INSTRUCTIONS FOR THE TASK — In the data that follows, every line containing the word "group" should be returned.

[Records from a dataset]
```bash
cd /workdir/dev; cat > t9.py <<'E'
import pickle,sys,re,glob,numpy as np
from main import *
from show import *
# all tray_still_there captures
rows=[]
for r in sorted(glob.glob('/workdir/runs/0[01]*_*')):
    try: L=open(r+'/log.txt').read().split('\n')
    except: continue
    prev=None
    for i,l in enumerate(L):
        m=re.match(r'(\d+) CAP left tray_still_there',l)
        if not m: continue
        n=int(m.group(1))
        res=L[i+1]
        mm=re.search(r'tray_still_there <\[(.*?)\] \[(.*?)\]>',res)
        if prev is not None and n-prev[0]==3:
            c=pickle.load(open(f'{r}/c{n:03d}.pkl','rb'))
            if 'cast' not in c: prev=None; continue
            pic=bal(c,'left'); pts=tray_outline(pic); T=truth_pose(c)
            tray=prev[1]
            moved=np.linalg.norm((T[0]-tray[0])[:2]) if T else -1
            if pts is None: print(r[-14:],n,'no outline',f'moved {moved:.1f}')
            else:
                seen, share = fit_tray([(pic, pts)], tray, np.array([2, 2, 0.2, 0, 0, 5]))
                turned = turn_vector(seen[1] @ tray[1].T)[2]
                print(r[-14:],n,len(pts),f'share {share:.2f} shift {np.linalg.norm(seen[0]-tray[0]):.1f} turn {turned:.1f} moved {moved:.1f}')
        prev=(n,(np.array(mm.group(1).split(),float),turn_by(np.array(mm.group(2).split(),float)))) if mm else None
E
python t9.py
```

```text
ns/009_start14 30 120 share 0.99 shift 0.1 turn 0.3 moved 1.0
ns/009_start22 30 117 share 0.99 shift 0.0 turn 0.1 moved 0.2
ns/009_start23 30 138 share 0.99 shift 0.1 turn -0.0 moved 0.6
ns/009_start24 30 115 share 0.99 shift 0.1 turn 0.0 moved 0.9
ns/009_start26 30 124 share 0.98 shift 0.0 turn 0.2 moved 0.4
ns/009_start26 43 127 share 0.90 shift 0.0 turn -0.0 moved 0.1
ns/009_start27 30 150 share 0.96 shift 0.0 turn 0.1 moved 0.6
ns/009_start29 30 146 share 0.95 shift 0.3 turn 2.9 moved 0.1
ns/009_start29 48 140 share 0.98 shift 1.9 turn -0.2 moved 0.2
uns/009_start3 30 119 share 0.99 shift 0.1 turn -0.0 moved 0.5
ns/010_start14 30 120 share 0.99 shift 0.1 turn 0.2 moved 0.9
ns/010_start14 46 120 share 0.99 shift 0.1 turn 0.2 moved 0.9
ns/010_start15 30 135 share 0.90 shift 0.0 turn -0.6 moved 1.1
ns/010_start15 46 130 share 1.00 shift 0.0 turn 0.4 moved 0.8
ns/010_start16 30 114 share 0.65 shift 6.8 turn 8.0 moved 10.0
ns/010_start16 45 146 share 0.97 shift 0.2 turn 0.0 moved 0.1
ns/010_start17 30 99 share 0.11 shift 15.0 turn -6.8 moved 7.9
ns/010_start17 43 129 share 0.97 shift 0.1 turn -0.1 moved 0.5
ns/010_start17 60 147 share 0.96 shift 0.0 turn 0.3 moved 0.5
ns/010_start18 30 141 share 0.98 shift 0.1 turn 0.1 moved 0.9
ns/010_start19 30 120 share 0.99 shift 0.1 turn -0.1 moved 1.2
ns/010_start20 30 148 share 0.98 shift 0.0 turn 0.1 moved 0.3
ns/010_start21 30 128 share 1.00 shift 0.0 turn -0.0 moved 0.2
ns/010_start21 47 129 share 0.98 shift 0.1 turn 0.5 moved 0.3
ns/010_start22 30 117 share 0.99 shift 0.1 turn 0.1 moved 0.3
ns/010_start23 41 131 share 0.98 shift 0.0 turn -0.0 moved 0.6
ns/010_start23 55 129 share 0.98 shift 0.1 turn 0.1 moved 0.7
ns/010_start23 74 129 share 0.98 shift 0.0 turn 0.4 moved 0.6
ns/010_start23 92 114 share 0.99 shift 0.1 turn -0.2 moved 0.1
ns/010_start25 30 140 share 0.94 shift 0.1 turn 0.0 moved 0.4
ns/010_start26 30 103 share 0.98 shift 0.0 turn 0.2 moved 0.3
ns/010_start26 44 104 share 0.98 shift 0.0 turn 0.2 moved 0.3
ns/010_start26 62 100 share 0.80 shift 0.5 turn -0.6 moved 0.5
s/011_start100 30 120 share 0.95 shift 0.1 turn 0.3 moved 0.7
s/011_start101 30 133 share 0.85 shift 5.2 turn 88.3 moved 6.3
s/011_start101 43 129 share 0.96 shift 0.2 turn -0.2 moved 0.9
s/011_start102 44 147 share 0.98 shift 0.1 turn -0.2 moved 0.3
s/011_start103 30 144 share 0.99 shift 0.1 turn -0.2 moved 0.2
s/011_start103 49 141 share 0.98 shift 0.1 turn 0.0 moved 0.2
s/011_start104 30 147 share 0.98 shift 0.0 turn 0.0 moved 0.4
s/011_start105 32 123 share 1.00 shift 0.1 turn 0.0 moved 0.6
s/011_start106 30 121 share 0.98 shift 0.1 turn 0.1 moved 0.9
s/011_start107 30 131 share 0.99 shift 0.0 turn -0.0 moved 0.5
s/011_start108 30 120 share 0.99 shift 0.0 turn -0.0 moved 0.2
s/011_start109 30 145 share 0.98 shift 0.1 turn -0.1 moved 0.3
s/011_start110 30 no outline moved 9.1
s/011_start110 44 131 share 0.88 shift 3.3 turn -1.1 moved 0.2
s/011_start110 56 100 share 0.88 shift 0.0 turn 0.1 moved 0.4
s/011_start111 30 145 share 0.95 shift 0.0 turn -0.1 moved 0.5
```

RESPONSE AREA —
        n=int(m.group(1))
        prev=(n,(np.array(mm.group(1).split(),float),turn_by(np.array(mm.group(2).split(),float)))) if mm else None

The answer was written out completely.